Николай Струтинский останавливал машину у кромки тротуара в каком-нибудь оживленном месте и начинал копаться в моторе, устраняя несуществующую поломку. Зиберт же выходил из автомобиля и прогуливался рядом со скучающим видом. Так проходило иногда пять минут, иногда полчаса, пока мимо не проходила женщина, достойная внимания молодого, элегантного обер-лейтенанта с несколькими боевыми наградами. Остальное было просто – пустячный предлог для начала разговора всегда находился. А потом шофер устранял неисправность, и обер-лейтенант предлагал новой знакомой подвезти ее к дому. В машине у Зиберта для подобных случаев всегда находились небольшие подарки: шелковые чулки, хорошая пудра, духи, шоколад…

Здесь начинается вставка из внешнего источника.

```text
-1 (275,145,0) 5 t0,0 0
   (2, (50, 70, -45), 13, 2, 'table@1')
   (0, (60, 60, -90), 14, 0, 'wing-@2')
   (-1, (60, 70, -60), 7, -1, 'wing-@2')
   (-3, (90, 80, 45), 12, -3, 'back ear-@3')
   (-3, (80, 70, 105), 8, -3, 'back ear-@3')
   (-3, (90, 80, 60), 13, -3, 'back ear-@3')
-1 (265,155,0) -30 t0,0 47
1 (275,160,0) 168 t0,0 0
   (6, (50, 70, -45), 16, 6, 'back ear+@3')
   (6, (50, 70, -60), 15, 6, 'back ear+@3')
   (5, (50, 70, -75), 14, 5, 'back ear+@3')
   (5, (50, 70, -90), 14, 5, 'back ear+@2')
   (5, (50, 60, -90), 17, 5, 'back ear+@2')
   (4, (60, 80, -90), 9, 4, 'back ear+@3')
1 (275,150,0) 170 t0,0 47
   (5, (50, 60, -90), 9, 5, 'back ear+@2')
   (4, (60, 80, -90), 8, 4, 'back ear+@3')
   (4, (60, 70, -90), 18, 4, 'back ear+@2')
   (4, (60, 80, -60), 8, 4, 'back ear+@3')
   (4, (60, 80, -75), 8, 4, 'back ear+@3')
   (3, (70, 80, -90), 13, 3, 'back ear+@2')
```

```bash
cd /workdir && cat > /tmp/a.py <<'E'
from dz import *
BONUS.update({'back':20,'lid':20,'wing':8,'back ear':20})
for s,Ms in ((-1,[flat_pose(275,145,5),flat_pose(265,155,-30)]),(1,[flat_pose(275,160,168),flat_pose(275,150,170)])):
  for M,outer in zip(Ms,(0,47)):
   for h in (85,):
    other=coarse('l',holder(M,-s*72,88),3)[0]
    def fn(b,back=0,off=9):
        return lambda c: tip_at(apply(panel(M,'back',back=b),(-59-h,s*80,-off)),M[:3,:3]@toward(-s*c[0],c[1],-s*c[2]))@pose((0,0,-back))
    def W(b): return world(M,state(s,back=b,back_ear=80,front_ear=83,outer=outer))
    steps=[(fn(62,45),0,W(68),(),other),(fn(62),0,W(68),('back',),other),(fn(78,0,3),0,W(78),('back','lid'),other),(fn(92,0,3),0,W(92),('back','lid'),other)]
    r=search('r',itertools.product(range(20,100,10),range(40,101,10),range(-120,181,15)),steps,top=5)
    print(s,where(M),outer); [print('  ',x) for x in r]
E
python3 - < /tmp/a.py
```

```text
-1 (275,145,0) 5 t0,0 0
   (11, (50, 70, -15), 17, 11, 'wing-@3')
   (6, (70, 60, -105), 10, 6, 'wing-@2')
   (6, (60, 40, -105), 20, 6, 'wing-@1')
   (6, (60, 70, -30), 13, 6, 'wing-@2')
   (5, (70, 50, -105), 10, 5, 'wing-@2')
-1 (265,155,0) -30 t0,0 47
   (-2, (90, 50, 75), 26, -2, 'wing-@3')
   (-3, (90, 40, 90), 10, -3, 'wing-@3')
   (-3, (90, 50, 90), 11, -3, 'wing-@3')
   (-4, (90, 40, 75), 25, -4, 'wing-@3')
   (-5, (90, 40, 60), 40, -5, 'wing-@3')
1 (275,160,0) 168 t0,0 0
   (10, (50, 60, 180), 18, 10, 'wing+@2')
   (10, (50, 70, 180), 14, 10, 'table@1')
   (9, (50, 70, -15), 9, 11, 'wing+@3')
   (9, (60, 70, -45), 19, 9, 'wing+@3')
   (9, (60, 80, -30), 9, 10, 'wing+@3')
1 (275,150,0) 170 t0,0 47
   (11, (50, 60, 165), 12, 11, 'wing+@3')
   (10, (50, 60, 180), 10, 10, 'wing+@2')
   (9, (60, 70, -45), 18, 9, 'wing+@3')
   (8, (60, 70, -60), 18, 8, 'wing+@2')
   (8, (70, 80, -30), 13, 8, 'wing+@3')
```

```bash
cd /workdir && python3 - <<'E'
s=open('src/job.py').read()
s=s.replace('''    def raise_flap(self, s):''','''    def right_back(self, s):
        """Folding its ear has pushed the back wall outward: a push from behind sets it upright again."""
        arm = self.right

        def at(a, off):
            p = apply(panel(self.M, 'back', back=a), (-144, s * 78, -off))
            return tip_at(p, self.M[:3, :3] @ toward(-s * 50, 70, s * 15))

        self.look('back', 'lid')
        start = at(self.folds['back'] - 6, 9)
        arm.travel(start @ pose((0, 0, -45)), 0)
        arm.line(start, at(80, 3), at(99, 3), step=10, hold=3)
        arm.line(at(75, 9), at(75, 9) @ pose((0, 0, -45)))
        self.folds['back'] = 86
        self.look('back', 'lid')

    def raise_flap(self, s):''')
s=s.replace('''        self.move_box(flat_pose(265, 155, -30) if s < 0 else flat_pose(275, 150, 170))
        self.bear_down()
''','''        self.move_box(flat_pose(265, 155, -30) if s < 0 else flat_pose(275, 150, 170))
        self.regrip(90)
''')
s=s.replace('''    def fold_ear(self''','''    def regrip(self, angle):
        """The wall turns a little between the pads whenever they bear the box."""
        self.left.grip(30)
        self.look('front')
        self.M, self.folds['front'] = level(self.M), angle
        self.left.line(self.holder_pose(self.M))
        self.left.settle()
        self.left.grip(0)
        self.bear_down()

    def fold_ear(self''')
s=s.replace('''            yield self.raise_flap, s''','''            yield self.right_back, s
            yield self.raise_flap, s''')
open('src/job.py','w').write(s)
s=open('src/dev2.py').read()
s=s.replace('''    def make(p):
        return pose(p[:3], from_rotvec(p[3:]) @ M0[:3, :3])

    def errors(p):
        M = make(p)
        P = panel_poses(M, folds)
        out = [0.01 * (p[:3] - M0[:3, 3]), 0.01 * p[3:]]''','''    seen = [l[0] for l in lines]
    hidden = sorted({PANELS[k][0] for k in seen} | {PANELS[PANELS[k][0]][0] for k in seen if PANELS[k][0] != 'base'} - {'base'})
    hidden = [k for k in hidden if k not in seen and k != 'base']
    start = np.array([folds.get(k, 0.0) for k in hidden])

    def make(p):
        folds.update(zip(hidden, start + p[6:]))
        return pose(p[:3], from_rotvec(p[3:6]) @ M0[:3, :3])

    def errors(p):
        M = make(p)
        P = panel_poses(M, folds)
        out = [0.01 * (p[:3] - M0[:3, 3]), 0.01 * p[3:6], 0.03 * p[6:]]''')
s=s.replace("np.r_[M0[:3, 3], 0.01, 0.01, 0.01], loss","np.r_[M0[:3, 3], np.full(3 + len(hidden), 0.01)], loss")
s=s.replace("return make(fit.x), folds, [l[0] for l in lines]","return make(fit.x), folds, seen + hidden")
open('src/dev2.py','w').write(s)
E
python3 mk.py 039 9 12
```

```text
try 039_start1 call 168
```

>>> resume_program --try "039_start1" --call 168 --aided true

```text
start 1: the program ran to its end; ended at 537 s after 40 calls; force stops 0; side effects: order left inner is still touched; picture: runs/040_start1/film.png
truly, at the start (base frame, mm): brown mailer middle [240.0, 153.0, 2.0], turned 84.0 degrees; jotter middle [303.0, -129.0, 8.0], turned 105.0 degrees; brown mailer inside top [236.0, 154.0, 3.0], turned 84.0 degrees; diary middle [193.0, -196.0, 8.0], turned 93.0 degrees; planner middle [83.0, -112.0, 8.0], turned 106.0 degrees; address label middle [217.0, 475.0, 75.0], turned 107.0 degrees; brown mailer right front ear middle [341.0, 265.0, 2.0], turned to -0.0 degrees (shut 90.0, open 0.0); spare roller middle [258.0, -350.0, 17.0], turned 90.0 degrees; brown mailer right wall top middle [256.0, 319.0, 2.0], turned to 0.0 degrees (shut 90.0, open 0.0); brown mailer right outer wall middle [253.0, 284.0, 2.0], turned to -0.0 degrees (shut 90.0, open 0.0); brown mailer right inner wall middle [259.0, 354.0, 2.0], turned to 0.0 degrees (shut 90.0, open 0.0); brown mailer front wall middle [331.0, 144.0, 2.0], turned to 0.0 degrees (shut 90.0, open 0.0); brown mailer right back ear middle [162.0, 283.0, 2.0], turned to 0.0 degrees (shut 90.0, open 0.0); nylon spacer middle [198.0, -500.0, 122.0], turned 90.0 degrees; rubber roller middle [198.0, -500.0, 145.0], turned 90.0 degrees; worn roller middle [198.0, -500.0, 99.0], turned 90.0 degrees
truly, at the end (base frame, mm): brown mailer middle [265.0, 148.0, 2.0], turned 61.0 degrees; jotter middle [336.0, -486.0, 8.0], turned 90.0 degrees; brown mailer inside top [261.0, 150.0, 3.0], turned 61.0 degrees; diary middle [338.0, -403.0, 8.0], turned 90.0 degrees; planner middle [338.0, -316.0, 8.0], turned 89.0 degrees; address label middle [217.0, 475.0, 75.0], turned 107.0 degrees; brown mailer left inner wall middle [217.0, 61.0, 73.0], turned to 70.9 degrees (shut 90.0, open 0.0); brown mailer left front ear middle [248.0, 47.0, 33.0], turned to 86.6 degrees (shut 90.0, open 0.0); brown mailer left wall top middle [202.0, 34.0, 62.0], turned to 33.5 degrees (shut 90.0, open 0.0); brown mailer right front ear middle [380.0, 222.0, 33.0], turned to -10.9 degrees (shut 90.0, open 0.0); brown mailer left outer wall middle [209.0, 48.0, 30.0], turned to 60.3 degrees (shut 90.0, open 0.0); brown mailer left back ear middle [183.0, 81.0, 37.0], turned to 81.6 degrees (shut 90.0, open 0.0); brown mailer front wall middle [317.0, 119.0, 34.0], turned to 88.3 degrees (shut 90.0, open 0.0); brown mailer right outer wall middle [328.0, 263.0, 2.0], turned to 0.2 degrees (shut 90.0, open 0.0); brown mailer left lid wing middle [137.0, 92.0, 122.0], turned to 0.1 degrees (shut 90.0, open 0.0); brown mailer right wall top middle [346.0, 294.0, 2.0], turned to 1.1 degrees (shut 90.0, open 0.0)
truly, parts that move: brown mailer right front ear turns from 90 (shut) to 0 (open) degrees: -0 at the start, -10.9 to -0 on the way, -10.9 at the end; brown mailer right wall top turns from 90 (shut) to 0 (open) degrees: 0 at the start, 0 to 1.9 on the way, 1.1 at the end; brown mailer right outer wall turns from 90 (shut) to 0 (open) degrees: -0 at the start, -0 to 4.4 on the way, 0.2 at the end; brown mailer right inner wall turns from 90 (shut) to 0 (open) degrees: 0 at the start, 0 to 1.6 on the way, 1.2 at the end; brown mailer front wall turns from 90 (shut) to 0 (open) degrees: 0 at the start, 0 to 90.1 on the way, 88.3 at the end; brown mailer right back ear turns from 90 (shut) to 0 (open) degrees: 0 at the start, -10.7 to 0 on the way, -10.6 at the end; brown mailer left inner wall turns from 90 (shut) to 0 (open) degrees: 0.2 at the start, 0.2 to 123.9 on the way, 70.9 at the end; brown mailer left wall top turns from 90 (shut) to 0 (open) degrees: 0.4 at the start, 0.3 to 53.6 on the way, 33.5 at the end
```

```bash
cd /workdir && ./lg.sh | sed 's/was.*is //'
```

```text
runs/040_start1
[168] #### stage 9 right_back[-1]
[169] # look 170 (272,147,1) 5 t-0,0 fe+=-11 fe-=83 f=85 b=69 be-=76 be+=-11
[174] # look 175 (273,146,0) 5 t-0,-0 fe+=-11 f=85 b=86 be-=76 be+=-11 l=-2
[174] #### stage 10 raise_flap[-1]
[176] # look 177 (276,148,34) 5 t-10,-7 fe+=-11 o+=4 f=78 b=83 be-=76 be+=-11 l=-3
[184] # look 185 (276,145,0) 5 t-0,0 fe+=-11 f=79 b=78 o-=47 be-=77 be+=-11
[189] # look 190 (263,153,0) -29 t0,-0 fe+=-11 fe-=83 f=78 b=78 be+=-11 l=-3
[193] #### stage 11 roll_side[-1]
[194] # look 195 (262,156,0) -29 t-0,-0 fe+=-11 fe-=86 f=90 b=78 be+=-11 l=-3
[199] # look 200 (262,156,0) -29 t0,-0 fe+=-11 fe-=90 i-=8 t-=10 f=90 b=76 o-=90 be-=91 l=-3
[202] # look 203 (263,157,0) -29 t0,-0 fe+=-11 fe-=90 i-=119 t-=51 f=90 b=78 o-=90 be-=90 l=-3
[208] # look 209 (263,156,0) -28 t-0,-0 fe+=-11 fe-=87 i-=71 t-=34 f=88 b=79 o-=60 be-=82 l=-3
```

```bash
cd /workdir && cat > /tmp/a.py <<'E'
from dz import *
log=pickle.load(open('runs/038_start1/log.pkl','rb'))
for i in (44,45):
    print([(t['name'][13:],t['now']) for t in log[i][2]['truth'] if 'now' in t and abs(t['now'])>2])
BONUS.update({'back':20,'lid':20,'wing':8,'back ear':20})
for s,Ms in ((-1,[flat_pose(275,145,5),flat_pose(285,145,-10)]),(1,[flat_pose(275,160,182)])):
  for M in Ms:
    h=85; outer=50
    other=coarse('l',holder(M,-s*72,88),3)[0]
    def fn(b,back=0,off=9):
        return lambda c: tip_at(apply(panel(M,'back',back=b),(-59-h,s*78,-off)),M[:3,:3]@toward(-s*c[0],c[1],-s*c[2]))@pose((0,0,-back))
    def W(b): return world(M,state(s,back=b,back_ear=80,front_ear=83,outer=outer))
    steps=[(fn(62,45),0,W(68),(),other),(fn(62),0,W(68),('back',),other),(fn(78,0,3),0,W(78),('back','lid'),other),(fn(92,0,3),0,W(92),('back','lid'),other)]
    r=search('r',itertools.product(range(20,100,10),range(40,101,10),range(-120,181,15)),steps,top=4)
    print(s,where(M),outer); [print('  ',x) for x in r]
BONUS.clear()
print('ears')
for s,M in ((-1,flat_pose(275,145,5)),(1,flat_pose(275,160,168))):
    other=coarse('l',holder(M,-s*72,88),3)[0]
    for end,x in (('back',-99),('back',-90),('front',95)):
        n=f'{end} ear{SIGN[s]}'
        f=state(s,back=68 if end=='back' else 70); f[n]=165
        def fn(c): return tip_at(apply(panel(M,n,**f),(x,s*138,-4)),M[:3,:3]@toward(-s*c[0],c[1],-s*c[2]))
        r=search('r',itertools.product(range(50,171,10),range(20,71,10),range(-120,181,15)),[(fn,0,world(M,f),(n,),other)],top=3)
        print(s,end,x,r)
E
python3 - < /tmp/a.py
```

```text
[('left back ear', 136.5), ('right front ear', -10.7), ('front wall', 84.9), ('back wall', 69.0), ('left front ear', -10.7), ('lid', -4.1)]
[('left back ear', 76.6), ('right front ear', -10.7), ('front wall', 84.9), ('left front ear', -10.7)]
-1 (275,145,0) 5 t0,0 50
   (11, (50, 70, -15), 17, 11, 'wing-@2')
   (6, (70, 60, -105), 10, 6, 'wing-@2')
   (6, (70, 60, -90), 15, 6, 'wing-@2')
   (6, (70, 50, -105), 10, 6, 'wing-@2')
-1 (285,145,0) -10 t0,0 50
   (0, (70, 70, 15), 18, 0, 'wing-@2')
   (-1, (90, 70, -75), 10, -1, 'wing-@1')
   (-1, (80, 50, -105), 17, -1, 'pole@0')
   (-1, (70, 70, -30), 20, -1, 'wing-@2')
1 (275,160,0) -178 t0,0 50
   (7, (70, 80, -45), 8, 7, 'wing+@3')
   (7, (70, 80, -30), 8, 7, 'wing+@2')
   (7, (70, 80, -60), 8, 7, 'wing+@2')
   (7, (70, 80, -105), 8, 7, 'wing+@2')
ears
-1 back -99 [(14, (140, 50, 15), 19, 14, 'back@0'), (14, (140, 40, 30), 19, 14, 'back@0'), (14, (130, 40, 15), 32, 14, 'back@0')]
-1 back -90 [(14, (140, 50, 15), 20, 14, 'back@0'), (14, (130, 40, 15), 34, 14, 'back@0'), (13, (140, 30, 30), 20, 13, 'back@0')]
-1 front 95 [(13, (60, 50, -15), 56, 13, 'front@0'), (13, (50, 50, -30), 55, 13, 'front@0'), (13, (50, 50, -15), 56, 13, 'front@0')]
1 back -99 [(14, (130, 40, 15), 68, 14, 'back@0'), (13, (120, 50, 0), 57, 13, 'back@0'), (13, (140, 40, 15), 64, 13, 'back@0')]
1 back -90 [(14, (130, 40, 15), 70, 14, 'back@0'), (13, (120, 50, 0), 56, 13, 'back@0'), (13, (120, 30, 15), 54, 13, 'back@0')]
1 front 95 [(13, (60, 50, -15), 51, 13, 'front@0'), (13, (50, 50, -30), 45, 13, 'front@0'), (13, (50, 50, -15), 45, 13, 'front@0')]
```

При схожих случайных обстоятельствах Кузнецов познакомился на улице и с молодой красивой немкой по имени Лотта Хайне. Николая Ивановича в этом знакомстве привлекала возможность бывать еще в одной безопасной квартире, к тому же Лотта сказала, что служит в штабе начальника тыла германской армии генерала авиации Китцингера. Это уже было интересно…

Они недолго погуляли по Дойчештрассе, болтая о всяких пустяках. Зиберт немного ухаживал, Хайне немного флиртовала. При прощании договорились встретиться на следующий день, в восемь часов вечера, у сквера на Дойчештрассе.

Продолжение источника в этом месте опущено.